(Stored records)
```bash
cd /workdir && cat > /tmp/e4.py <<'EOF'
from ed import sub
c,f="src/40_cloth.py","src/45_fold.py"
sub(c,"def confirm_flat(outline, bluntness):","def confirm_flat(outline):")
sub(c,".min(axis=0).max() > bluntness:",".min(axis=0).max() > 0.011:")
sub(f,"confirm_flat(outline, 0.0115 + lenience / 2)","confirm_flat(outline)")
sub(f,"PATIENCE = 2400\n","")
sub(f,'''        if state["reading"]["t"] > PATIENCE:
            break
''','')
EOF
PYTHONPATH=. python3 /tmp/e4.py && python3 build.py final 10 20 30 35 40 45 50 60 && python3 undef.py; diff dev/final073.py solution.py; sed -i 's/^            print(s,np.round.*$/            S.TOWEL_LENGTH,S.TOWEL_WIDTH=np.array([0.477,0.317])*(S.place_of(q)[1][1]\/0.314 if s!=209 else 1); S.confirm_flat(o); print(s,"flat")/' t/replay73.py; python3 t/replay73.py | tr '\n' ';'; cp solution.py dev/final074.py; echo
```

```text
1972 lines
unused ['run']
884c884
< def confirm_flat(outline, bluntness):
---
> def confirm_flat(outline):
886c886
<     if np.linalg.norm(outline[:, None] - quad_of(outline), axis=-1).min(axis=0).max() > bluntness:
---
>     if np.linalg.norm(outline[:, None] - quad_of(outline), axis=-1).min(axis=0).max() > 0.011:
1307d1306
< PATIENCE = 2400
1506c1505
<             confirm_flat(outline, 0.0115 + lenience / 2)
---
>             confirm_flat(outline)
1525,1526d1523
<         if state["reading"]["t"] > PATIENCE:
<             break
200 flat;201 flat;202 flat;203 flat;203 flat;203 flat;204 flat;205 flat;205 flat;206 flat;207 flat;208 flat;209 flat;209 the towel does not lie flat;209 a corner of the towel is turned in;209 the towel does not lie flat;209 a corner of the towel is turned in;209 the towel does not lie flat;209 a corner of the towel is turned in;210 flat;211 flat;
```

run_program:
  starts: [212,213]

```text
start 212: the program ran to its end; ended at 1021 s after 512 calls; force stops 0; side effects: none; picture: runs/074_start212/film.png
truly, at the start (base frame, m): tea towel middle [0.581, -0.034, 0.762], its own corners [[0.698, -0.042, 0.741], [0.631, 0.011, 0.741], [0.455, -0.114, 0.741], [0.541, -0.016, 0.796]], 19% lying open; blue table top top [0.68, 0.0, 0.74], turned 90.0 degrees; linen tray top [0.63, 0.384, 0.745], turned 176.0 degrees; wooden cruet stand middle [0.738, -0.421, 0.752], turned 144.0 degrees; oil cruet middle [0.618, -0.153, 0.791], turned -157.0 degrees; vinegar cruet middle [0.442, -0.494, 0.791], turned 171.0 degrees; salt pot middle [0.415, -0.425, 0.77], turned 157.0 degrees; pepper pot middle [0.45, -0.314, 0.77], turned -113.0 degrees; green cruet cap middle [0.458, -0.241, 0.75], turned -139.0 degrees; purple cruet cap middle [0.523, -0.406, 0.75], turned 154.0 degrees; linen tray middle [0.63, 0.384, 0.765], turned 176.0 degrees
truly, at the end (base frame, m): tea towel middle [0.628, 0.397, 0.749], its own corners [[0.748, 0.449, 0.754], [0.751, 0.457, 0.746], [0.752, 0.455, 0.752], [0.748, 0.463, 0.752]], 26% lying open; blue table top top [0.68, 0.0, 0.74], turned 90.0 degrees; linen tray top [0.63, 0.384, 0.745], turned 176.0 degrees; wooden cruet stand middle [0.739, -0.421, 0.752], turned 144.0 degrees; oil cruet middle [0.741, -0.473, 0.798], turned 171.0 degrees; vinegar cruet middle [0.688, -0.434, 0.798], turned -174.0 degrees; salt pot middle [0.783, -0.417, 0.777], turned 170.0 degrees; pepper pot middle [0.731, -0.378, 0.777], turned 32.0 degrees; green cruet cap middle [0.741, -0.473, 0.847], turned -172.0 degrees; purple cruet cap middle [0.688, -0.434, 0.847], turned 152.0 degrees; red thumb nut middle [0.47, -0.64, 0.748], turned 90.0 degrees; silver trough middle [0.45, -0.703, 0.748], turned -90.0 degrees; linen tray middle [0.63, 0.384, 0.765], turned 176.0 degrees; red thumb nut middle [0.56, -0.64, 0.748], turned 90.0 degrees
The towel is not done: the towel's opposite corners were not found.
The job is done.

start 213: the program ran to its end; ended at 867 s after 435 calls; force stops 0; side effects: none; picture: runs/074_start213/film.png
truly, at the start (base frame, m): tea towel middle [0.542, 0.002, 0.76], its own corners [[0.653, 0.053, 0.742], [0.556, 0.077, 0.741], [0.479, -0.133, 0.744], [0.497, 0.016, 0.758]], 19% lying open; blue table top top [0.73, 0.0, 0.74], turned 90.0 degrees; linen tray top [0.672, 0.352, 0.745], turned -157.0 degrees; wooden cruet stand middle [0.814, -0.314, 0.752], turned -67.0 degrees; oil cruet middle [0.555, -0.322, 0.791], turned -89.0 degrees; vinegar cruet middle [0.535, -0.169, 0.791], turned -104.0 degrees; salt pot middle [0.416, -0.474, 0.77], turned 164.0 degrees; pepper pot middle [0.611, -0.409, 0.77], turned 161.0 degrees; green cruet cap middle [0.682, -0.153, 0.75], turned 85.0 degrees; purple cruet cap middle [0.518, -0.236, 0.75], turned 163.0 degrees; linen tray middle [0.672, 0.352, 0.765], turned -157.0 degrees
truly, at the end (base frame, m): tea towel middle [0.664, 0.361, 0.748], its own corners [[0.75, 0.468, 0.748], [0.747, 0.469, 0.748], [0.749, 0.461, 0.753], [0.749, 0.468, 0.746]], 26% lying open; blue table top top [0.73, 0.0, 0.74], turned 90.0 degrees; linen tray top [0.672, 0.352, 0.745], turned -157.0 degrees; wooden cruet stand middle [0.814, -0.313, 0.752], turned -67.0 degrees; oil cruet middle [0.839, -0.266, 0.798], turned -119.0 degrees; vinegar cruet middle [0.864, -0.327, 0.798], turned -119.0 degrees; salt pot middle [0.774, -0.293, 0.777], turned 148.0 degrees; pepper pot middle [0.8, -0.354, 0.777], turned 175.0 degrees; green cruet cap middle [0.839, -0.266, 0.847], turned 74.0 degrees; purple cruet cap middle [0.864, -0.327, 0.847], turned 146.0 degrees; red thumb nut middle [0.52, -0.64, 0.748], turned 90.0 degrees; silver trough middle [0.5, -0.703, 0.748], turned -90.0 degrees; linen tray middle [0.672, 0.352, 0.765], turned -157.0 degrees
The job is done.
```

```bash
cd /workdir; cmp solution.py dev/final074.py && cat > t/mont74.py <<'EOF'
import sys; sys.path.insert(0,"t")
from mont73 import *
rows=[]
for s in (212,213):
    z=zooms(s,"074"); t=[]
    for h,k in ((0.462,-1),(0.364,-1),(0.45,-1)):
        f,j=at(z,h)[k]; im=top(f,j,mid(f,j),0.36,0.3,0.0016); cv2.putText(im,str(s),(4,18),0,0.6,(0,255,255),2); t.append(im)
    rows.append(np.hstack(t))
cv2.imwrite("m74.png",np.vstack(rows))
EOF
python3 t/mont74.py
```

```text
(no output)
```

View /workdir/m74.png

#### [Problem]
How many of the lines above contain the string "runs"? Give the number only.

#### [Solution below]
2